THURSDAY, SEPT. 9: We know how much you just loooved the 2003 Nevada legislative impasse, that Carson City colon-clench in which 15 Assembly Republicans blocked passage of a taxalicious package that would go to pay for things like books, desks and teachers for the squirming larva of our fine Californian friends. Adding insult to injury, Assembly Republicans unveiled their "Contract with Nevadans," the Review-Journal reported, highlighting all the super-radness they'd unleash if they gained control of the lower house. Gee, how nice of y'all! We'll seriously consider those ideas while we create our own metaphorical legislative impasse by blocking your ass with our swiftly moving foot.
FRIDAY, SEPT. 10: Thank God Republicans saved us all from gay marriage. Women would have grown big, juicy wieners and men's asses would've evolved EZ-Grip rope holds made of handlebar moustache. However! GOPers have shown no interest in stopping hot gay phone sex. In fact, it's one of their favorite pastimes, judging from Virginia Congressman Ed Schrock, who CNN.com reported dropped his bid for a third term amid allegations by a website that he called a gay phone sex line. Hot! "After much thought and prayer, I have come to the realization that these allegations will not allow my campaign to focus on the real issues facing our nation and region," he said in a statement. Let's put on our X-Gay glasses to translate: "It's probably true. Now gimme dat baby oil, AmEx and Vons Fresh Values card--zucchini's on special!"

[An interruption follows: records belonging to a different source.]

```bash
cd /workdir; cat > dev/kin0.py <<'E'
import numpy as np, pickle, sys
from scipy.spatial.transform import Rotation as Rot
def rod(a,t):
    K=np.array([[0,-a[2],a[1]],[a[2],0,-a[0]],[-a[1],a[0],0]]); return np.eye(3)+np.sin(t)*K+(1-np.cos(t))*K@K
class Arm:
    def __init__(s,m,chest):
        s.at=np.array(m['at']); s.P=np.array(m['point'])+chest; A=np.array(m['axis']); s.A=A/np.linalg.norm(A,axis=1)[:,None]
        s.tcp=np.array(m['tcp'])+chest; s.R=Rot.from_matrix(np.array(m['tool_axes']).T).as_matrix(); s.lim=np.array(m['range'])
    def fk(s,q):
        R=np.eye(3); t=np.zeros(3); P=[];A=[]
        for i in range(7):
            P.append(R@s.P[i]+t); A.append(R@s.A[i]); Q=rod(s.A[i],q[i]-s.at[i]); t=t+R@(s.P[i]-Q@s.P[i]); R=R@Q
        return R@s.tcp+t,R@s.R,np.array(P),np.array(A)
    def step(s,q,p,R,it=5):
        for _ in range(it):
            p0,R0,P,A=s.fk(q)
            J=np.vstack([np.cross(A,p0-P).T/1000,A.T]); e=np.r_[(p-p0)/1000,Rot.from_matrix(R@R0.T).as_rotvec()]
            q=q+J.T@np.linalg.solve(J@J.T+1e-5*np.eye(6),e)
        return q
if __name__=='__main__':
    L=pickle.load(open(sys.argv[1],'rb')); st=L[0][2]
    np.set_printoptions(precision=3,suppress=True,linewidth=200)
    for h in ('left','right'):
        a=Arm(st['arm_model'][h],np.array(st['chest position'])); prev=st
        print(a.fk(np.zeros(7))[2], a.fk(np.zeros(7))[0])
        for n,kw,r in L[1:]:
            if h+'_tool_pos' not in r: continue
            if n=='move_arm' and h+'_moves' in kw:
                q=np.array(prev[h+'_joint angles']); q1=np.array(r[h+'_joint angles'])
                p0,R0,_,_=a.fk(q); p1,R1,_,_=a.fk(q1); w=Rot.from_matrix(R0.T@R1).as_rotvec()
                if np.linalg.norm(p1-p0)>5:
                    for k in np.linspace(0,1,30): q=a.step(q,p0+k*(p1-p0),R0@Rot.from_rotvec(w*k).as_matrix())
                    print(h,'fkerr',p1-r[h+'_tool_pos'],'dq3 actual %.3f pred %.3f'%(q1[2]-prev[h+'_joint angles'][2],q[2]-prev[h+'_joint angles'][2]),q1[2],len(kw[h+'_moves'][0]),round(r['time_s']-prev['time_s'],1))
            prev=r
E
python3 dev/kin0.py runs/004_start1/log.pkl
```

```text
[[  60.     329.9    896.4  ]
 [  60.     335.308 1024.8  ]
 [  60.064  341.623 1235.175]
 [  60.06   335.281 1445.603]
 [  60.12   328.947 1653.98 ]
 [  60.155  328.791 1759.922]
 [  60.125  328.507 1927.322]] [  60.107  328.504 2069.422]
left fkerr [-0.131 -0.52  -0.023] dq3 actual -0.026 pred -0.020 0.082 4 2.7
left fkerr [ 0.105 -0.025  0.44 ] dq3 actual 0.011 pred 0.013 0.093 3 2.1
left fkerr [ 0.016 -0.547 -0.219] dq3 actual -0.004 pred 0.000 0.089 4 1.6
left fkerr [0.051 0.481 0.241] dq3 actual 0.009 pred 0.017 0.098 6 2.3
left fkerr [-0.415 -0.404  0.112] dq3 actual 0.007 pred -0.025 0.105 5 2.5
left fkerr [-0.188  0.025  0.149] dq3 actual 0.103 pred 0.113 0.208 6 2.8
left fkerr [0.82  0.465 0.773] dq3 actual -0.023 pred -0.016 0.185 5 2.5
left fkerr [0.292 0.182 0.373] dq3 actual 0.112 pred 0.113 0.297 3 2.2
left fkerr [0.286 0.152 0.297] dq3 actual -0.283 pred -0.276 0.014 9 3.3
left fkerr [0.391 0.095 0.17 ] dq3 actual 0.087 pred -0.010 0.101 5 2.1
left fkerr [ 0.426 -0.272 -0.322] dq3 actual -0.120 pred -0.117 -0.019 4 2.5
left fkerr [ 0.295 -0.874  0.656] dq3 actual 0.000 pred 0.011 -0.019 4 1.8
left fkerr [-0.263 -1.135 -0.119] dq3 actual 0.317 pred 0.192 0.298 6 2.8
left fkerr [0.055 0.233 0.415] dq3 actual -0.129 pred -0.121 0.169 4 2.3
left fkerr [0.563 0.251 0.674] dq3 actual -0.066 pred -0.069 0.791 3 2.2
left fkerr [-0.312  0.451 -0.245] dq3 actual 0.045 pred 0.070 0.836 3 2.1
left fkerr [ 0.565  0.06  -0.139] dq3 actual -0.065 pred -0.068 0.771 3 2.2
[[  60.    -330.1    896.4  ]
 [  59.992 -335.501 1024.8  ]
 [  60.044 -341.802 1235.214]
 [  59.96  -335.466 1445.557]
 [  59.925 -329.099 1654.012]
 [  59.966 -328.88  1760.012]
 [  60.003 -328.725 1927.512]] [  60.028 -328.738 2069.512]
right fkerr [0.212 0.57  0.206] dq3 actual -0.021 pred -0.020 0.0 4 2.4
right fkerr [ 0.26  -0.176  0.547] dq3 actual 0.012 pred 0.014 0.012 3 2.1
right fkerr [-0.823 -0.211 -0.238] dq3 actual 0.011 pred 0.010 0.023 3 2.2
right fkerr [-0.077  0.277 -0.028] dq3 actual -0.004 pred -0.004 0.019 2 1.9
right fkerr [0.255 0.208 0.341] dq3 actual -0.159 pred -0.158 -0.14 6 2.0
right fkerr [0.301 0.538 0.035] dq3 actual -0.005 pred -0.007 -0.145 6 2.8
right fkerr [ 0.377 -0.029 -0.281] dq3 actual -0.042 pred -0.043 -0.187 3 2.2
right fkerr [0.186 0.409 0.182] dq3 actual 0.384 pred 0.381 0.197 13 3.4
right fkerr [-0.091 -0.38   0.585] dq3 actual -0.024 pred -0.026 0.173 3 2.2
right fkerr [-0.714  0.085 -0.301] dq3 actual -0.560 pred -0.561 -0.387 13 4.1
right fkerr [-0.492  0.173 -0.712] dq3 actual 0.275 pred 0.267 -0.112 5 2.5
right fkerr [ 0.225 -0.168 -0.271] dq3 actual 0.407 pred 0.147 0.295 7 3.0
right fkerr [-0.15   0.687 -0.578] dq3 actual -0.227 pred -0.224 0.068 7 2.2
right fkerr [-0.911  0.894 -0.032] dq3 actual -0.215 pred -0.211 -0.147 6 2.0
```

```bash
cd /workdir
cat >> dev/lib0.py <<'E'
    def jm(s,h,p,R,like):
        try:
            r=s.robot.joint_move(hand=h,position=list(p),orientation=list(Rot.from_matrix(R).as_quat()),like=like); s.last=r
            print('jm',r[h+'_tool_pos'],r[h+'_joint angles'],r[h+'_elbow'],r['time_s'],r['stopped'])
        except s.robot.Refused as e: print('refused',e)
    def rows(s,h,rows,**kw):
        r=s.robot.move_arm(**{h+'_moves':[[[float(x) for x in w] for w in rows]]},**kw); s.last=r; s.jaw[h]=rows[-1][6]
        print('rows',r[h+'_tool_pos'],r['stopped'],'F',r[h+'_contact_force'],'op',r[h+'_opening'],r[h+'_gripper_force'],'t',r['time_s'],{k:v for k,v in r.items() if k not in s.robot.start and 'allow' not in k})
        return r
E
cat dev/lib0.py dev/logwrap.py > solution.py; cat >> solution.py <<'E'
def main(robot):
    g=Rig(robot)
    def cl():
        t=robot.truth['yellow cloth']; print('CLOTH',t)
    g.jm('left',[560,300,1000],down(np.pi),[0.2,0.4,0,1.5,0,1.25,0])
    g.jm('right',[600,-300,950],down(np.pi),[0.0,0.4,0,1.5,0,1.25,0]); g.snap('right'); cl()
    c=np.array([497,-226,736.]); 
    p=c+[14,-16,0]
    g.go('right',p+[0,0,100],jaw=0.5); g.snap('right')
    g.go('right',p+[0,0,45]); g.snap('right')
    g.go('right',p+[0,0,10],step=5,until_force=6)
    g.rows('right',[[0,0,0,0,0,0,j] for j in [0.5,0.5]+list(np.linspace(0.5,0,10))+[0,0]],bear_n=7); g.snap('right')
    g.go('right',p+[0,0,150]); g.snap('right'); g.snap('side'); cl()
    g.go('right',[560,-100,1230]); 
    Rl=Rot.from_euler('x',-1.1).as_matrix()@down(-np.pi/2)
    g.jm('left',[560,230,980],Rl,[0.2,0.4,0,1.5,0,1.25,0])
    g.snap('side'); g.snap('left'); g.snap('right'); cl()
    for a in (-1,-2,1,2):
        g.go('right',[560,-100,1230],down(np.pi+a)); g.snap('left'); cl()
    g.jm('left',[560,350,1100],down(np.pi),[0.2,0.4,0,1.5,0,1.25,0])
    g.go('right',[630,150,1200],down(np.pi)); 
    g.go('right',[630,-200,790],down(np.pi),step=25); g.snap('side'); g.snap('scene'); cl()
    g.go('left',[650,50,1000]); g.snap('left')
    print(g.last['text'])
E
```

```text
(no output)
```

SATURDAY, SEPT. 11: It was a day of mourning. A day of remembrance. A day of tragedy. A day of dashed hopes. A day of lost dreams. A day that has provided endless fodder for rhetorical slapboxing, political maneuvering, financial scams, infighting, accusations, counter-accusations, civil liberties-sundering, saber-rattling, patriotism-hogging, national identity-misappropriating, bumper-sticker-selling, nationalistic myth-hugging, empty sloganeering, false rallies, fake sentiment, the simplistic embracing of intellectually bankrupt world views--and lots of people who are still scared and confused, like us.
SUNDAY, SEPT. 12: Judging from the mayhem gushed forth on the nightly news, it's no wonder the word "news" comes from the phrase "MASSIVE APOCALYPTIC CARNAGE." However: relax! The U.S. crime rate is down from 30 years ago, the Justice Department reported. "The rates are the lowest experienced in the last 30 years," said the agency's statistician, Shannan Catalona. (Hint: statistics = truth!). The awesomeness of it! It's enough to make you change your name to Expensiva McJewelry and walk to your friendly neighborhood 7-Eleven at 3 a.m. wearing nothing but hot-pants made of $100 bills soaked in pheromones.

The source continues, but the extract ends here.